Reaching an outcome on such deliberations will require research, trialing and experience. Much of this will have to be obtained on RAN submarines at sea. Despite government and public discourse focusing on AUKUS, in reality, the Navy’s existing Collins class submarines will remain the RAN’s most numerous crewed submarine into the 2040s. Sustaining the RAN’s future direction will depend largely on sea days onboard a Collins submarine.
To accommodate the ponderous acquisition programs for both the Virginia class ‘interim’ and the AUKUS class SSNs, each of the Collins will have a Life-of-Type-Extension (LOTE) to allow an extra 10 years of service, beginning from 2028. The LOTE will enable four of the Collins to serve into the 2040s, with the last retiring just before the end of that decade.

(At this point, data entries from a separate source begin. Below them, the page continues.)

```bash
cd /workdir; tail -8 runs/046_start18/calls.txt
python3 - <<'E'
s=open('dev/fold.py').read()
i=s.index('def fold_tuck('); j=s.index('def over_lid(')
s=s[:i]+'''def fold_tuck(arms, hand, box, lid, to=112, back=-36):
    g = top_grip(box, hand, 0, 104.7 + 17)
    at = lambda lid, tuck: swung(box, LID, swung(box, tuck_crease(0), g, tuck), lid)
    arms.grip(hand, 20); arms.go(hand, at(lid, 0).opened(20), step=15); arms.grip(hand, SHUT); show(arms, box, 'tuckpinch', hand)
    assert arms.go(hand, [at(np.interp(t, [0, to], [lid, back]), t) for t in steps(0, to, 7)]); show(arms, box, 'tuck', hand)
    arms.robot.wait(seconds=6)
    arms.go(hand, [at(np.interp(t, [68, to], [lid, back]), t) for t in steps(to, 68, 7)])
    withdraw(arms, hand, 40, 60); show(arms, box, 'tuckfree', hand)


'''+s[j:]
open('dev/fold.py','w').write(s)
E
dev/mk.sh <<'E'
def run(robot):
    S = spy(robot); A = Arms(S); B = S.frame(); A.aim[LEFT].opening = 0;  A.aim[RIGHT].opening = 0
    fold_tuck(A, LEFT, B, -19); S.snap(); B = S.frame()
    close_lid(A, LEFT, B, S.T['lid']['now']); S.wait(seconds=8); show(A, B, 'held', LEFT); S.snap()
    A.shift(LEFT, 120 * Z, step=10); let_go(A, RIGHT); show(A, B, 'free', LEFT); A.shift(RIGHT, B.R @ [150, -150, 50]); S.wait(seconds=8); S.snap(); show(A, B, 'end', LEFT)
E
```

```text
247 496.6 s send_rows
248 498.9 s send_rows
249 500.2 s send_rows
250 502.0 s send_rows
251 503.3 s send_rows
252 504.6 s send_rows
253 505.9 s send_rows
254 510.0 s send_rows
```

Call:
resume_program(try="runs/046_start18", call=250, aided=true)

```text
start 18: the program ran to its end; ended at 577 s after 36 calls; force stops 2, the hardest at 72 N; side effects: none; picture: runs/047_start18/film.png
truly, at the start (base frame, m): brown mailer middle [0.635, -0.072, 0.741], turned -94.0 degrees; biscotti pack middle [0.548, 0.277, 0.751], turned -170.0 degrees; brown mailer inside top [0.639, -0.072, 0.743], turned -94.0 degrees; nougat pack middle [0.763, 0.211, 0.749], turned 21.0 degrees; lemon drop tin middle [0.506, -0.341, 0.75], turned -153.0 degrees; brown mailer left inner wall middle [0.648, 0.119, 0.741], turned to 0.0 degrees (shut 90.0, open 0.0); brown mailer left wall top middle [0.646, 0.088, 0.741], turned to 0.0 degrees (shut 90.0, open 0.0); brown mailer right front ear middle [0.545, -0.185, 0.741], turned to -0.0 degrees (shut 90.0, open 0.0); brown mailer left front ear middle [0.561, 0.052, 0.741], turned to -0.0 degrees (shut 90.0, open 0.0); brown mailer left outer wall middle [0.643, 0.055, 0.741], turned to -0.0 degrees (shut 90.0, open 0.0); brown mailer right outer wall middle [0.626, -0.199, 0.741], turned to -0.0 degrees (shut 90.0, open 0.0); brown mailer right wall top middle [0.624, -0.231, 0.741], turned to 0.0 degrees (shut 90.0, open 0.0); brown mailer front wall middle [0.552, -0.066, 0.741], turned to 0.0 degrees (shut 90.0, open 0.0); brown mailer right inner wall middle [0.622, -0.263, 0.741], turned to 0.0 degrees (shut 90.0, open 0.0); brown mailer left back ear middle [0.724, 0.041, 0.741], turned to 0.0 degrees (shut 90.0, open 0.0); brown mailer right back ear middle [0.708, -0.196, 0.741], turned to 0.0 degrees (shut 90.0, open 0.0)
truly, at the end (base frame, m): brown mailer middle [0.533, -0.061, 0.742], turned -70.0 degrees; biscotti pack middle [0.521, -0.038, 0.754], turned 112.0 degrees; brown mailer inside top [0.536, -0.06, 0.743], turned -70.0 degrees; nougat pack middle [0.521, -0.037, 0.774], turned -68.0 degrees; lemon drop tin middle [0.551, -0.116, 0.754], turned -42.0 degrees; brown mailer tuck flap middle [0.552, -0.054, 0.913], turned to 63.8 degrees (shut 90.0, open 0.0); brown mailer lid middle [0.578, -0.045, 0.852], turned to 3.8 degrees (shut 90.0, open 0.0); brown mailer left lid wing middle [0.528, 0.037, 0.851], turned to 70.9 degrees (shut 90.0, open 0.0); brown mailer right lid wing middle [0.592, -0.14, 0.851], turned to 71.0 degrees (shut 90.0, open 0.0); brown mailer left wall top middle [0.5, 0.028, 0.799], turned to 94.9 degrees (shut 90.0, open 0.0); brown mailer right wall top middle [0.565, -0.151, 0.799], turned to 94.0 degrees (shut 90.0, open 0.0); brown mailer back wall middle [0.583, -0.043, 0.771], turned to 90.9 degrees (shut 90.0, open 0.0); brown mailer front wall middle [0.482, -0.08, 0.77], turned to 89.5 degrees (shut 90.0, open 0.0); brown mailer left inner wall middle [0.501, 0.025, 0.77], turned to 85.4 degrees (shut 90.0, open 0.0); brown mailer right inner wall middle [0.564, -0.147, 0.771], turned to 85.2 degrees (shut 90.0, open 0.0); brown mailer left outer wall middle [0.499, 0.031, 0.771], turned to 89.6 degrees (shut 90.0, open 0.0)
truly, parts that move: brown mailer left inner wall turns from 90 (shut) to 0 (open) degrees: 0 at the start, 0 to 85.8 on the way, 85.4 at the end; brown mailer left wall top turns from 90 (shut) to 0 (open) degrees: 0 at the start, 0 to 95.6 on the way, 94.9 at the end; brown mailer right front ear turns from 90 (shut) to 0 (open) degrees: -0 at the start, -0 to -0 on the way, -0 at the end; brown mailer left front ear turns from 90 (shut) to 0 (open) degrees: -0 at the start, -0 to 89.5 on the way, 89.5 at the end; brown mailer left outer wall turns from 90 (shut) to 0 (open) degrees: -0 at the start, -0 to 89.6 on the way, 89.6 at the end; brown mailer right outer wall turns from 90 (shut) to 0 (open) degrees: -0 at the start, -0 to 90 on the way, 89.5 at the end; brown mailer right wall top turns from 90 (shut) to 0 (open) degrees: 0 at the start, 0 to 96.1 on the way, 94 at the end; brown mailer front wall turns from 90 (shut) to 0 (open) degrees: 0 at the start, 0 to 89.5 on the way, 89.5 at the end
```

The LOTE has recently been reduced to little more than a maintenance and rectification program, abandoning plans for new diesel generators and propulsion motors. The boats will retain their existing lead acid battery (LAB) technology.
Consequently the first Collins LOTE will be barely survivable and later boats, faced by LMB-equipped opponents with up to four times the submerged performance, will be dangerously obsolete. If retention of the existing propulsion machinery allows inattention to critical machinery platforms, the critically important stealthiness of the Collins design could be compromised. Even in a training role, the limited capacity of the Collins LAB energy system will struggle to support the development of the increasingly complex digital systems associated with AUKUS Pillar II programs.
Conceiving AUKUS as the only option for RAN submarine acquisition appears to have made Australian policy makers uncurious about the future undersea warfare environment. Current policies, particularly those concerning the Collins LOTE, appear to offer no corrective. It is this weakness that could ultimately see AUKUS sidelined by the imperatives of technological change.